We decide to have a group meeting re: the hotel. Some of us want to leave because we don't feel safe here. But it costs $150 extra to switch hotels now so we decide to stick it out. We lay out at the pool, drink at the bar, meet some boys who also can't believe they are staying here...things are actually going well. Then we decide to hit the beach. The lady in the office says it's across the street, and she's kind of right. If the hotel was situated a mile and a half down the road from where it was currently, it really would be right across the street, but alas it's not, and we have to walk over a mile down a busy road to get there. After walking forever we get to the "beach". I use the quotes in this situation because this "beach" is more like a bed of branches and rocks with some sand thrown in for good measure. But we find a good spot and lay out.

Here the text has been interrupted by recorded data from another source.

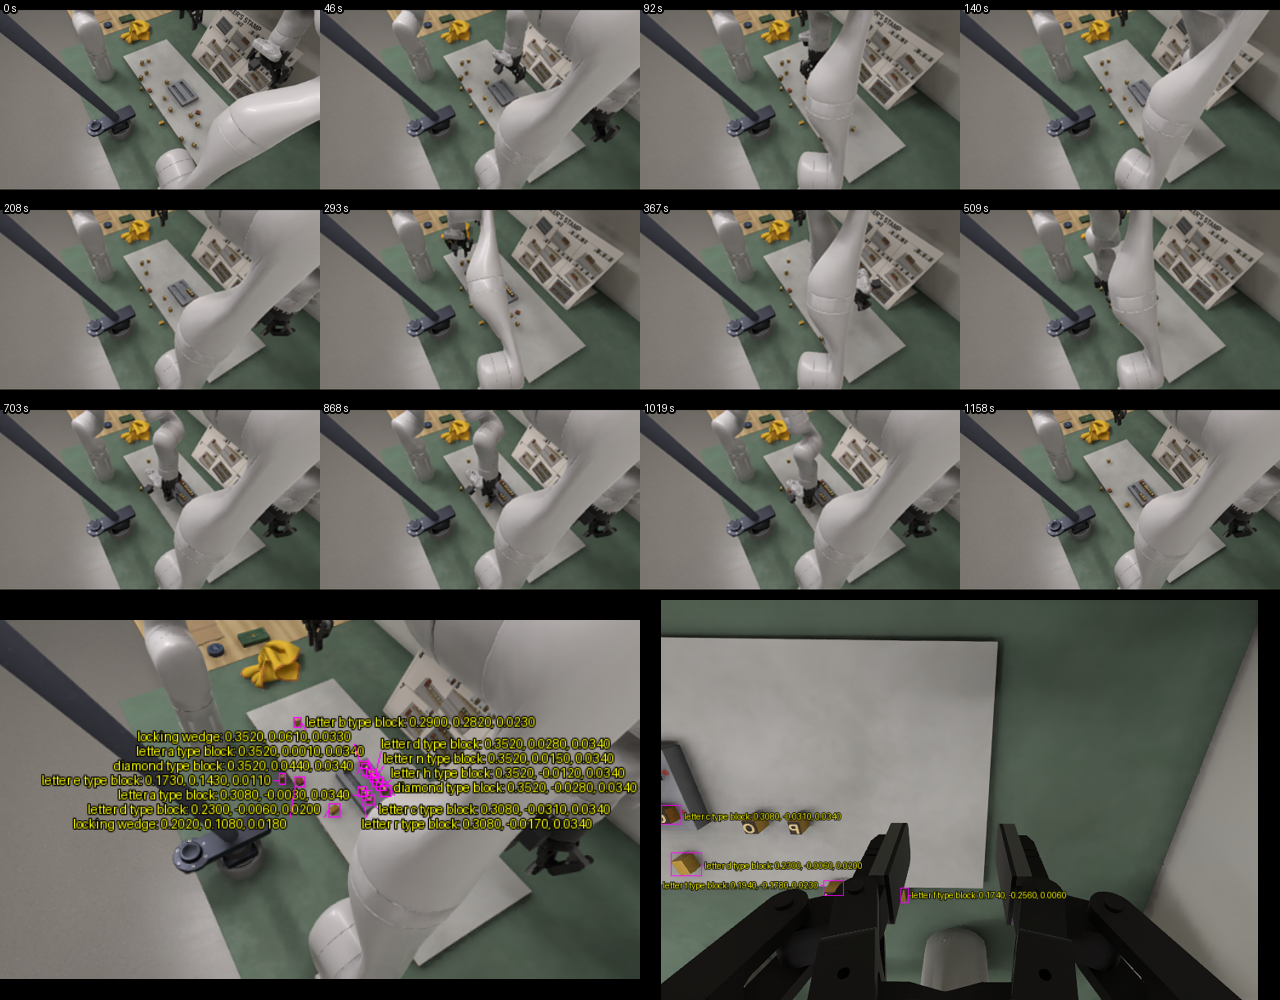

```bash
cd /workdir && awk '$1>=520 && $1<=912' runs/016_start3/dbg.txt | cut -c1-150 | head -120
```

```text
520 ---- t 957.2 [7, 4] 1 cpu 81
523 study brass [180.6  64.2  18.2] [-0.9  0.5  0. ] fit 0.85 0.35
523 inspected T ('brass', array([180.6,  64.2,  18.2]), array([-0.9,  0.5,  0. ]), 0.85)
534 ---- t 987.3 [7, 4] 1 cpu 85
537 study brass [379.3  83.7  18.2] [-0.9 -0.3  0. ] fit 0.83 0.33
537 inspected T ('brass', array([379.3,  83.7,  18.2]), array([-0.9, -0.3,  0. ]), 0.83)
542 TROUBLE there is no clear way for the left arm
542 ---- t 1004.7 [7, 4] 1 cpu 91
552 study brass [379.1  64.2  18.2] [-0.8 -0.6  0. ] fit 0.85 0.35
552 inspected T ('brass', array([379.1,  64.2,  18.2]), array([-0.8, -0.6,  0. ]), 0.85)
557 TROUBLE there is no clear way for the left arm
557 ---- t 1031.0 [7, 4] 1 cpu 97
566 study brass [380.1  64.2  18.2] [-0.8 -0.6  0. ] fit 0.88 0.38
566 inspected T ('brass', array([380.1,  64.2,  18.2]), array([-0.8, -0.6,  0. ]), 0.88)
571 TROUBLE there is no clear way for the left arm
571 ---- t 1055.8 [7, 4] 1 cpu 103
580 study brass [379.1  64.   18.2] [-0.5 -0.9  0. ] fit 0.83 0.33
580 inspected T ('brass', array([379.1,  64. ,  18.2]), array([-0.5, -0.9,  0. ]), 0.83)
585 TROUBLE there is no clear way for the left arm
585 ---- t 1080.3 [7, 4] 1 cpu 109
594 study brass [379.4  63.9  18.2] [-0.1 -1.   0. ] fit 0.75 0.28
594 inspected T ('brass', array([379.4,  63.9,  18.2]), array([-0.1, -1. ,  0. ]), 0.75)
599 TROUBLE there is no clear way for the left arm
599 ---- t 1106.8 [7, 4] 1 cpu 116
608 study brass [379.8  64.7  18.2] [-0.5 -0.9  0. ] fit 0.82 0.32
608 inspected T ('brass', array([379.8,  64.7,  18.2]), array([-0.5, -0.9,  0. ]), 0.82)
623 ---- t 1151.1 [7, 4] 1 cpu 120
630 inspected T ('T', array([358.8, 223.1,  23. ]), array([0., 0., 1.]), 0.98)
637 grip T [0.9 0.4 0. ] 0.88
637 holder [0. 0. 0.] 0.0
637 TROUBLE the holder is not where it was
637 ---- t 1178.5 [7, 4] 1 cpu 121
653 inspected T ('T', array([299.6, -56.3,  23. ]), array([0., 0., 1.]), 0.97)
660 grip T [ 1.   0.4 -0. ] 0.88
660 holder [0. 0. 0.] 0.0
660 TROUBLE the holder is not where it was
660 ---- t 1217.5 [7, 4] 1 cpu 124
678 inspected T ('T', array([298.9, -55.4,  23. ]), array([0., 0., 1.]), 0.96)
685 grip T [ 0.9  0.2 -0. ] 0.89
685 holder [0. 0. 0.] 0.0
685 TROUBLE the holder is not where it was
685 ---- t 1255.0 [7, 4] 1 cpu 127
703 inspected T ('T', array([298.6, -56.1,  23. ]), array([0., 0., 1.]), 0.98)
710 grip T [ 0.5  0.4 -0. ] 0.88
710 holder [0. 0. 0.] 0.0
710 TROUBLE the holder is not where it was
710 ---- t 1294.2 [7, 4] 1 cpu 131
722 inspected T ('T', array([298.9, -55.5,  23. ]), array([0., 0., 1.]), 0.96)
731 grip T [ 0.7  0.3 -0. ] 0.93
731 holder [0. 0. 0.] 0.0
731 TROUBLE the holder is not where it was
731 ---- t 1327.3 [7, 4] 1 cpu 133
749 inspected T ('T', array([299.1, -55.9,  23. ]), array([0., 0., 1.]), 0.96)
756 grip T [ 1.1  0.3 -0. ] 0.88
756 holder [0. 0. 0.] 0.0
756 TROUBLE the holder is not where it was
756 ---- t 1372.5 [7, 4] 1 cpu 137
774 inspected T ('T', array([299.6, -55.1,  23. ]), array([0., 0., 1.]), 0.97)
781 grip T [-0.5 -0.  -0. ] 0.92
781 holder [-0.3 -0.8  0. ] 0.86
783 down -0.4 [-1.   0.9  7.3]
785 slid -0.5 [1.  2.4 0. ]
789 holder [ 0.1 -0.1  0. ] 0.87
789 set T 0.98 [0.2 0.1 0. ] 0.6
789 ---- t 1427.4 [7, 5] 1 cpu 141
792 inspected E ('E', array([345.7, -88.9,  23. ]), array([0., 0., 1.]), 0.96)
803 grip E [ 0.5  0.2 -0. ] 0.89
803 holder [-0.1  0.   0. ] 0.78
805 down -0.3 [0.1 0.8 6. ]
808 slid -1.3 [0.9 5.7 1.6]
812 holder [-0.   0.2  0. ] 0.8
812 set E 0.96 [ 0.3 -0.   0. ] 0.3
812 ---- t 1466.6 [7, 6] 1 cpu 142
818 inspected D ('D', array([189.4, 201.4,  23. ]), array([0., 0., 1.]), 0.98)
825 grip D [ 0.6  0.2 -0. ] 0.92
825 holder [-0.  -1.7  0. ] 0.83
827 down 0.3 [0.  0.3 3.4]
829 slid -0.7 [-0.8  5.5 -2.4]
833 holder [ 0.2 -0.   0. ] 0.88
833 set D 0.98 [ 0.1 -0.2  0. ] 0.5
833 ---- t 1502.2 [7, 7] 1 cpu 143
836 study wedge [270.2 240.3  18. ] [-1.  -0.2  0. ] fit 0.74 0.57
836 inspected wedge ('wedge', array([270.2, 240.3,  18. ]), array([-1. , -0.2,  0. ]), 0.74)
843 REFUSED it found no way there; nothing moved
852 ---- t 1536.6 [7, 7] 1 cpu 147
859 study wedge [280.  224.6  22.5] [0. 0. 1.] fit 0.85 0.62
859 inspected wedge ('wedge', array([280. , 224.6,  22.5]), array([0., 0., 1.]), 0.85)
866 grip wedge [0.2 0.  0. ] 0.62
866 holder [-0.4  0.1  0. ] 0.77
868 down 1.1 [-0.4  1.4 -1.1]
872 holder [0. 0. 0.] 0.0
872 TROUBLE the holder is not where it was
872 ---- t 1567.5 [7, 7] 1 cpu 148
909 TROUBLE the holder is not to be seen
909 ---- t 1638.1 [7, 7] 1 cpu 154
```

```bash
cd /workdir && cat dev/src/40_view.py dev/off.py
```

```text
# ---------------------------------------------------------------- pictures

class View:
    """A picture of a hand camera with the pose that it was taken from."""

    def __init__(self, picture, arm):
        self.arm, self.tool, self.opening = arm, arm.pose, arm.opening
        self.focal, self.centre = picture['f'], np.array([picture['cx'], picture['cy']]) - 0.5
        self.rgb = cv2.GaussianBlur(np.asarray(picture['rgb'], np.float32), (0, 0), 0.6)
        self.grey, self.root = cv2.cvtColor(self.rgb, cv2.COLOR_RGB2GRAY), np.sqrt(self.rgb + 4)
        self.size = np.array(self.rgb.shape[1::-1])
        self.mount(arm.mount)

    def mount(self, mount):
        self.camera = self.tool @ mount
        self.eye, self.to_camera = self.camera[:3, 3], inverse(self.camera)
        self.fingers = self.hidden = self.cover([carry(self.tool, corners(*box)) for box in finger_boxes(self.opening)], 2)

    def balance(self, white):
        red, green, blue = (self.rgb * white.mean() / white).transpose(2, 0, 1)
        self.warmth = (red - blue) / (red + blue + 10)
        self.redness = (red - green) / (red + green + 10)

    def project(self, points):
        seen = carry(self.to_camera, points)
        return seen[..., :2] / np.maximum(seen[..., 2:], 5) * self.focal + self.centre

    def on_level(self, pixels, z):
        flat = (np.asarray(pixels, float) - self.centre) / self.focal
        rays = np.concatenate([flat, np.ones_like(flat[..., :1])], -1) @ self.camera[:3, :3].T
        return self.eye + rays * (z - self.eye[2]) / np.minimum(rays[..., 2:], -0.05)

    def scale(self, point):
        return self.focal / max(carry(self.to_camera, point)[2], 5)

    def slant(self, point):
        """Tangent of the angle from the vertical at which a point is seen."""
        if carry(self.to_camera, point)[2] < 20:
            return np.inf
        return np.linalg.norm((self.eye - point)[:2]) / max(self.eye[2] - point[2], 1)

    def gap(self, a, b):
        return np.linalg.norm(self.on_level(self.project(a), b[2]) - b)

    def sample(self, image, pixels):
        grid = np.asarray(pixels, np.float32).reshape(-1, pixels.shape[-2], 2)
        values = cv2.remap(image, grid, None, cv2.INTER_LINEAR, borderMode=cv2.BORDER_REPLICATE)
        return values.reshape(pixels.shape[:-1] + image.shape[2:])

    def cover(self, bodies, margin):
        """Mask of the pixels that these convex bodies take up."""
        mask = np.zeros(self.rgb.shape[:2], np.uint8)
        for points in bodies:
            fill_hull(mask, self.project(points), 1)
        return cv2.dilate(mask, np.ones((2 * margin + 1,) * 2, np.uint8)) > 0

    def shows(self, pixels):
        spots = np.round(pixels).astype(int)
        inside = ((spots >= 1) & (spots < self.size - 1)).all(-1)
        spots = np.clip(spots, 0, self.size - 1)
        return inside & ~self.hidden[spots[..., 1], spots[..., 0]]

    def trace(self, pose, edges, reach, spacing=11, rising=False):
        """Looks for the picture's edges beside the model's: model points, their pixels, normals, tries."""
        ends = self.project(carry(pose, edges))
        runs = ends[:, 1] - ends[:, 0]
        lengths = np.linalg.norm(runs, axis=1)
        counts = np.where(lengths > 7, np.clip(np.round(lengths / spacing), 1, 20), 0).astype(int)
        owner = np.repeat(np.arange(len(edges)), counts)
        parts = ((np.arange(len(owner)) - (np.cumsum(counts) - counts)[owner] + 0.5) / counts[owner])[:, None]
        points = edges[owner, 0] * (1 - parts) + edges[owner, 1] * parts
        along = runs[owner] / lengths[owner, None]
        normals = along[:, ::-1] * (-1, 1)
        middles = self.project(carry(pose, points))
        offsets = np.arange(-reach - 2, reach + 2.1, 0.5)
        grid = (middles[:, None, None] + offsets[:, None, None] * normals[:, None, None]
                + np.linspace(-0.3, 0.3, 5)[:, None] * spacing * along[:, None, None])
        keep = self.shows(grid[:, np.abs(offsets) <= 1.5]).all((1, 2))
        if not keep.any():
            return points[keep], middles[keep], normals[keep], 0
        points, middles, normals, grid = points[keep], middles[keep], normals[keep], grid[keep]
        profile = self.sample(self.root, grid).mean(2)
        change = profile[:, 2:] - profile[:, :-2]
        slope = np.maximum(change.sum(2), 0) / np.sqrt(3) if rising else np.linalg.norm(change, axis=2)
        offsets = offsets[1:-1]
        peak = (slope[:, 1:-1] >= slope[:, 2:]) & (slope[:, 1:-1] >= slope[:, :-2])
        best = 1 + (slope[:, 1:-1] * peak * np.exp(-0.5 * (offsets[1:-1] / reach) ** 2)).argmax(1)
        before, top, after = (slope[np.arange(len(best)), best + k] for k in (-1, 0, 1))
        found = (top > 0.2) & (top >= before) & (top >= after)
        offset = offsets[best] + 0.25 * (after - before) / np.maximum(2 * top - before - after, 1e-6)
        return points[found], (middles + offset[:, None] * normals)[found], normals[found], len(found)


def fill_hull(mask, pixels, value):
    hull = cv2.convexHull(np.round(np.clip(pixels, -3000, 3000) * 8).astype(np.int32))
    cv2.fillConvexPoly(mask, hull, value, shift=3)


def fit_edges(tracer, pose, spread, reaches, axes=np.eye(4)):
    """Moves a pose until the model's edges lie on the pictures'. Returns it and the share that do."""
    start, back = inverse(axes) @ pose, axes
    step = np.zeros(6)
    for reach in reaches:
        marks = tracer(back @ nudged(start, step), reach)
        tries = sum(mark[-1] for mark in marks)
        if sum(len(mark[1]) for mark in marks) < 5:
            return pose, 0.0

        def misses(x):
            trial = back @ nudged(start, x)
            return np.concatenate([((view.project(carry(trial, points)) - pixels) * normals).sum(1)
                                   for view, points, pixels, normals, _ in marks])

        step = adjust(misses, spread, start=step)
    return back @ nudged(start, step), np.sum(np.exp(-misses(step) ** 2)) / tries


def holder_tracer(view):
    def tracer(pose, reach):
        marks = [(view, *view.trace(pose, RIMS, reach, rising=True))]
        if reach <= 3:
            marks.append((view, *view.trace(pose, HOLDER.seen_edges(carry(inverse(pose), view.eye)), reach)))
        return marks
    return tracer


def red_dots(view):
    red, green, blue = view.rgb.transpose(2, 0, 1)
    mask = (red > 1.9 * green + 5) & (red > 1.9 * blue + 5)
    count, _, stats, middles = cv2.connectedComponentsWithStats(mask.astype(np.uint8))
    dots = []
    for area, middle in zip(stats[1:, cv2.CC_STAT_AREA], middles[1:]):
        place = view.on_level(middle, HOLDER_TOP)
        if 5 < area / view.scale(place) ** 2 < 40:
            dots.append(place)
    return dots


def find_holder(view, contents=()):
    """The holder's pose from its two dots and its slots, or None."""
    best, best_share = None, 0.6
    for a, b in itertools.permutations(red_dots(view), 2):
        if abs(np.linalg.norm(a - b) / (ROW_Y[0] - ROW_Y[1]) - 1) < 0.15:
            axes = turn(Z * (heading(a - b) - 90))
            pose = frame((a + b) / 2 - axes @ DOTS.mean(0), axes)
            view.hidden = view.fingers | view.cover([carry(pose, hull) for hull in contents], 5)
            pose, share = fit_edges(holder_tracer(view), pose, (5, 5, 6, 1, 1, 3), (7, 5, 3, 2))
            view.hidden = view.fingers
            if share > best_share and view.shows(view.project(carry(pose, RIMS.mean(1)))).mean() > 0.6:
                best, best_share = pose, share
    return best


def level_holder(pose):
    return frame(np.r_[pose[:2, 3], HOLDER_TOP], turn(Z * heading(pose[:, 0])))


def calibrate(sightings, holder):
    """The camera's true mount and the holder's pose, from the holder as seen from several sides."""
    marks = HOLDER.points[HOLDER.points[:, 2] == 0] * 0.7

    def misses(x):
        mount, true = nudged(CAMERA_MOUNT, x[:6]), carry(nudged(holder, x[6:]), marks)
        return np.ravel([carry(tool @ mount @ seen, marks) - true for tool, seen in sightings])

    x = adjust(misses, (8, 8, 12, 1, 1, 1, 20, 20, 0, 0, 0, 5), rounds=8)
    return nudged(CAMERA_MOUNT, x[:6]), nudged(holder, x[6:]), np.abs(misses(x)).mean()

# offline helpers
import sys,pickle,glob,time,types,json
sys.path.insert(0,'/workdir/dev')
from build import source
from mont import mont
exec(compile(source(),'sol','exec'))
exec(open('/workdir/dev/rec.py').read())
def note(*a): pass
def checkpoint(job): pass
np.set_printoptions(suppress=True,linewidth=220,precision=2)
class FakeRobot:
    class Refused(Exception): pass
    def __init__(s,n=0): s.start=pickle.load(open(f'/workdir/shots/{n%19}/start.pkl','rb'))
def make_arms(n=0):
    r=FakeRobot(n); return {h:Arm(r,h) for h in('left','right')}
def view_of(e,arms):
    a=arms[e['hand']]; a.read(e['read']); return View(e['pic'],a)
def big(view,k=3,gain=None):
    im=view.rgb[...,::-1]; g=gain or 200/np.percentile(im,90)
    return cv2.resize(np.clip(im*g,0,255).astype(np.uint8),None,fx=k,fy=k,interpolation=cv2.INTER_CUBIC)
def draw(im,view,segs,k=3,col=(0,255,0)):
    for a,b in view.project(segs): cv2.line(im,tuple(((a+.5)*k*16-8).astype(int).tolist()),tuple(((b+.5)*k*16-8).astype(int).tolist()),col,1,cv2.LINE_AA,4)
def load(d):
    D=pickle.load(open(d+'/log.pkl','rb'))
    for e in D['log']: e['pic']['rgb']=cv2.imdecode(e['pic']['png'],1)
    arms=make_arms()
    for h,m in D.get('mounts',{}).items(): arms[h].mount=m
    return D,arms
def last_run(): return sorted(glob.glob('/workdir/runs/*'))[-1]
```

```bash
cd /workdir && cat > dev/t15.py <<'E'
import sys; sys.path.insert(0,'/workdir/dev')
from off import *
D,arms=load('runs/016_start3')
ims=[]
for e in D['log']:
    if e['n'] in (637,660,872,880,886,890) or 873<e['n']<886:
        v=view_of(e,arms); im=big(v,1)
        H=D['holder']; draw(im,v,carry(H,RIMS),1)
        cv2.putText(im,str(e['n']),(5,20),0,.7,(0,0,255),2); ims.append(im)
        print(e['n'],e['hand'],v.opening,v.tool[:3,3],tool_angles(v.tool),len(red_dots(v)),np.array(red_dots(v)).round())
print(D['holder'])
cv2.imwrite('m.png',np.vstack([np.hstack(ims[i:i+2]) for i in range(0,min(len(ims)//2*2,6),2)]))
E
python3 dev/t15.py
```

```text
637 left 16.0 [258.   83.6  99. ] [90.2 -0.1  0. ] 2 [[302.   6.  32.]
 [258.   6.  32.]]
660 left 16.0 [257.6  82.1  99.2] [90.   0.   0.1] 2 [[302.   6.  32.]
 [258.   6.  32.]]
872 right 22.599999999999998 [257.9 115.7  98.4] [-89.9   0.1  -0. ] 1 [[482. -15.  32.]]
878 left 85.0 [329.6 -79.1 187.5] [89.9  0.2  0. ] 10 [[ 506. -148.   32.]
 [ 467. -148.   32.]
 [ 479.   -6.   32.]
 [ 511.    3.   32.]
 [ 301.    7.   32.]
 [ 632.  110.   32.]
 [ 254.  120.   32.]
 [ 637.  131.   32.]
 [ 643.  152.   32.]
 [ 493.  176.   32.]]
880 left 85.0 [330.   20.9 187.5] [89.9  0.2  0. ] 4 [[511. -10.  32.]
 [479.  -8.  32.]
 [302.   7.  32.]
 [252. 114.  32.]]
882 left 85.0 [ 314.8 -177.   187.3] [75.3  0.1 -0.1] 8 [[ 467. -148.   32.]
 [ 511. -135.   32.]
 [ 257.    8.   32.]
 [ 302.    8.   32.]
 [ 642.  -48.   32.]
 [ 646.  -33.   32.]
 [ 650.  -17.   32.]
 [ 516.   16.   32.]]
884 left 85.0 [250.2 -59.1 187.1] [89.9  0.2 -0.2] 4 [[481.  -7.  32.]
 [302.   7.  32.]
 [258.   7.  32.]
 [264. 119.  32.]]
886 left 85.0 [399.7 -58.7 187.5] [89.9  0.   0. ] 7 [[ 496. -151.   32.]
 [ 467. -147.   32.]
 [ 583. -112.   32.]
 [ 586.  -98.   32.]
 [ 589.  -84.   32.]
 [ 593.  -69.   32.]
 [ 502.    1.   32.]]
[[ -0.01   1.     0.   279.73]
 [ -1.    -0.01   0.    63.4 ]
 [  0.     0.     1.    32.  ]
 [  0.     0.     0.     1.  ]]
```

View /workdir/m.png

We are literally the only people at this beach. Probably because it's not by any hotels--including ours. But that's okay-we like having it to ourselves. At some point in the day, a local shows up. He is just swimming around and minding his own business. We decide he is hot so we call him over. His name is Joey. He has an awesome accent and seems to be hitting on all 7 of us at the same time which is pretty impressive. He asks where we are staying and we say "The Colony Club". He makes a "Whatchu talkin' 'bout, Willis" face and says, "I thought they only rented those rooms by the hour." We ask him if he is being serious, and he says, "Yes. It's-well, I don't know how to say this. I don't want to offend you girls, but it's where hookers go. Everyone knows that." Niiiice. We are staying at a hooker motel.

to be continued...

8 comments:

Shamus O'Drunkahan said...

More! More! Excellent so far, but dying to hear more. Can you tell I have an issue with patience? Ya.

Erik with a K said...

Holy shit, hilarious (and sad). You should be saving this for your book, which I will buy and then have you autograph. Maybe even get you to sign a body part (yours or mine, doesn't matter)

Nick Ward said...

Yes, really excellent! Oh, and Sarah, like you splitting with -b, I too have just split up after a long relationship, and totally agree when you say just how sh*t it is. Sleep? Me? Of course, I jest! Keep with it, and don't let it get to you.

Anonymous said...

Please write "Okay Seriously - Memoirs of a Hor." It would be a best seller for sure. Hands down best stocking stuffer of the year.

Anonymous said...

Stay tuned folks. Trust me....this story gets even better!

John said...

I can't wait. I now have a pair of OS "reading pants" I've pissed and shit myself so many times reading this that I finally decided to just have a dedicated pair of trousers that I will don before I read this from now on.

Anti-Blogger said...

Ooooohhhhhh....THAT hooker hotel. Yes, I remember it fondly. Paid $25 and then got a 2 for 1 discount.

Enjoying this so far.

Anonymous said...

So glad you're writing about this! I love this story!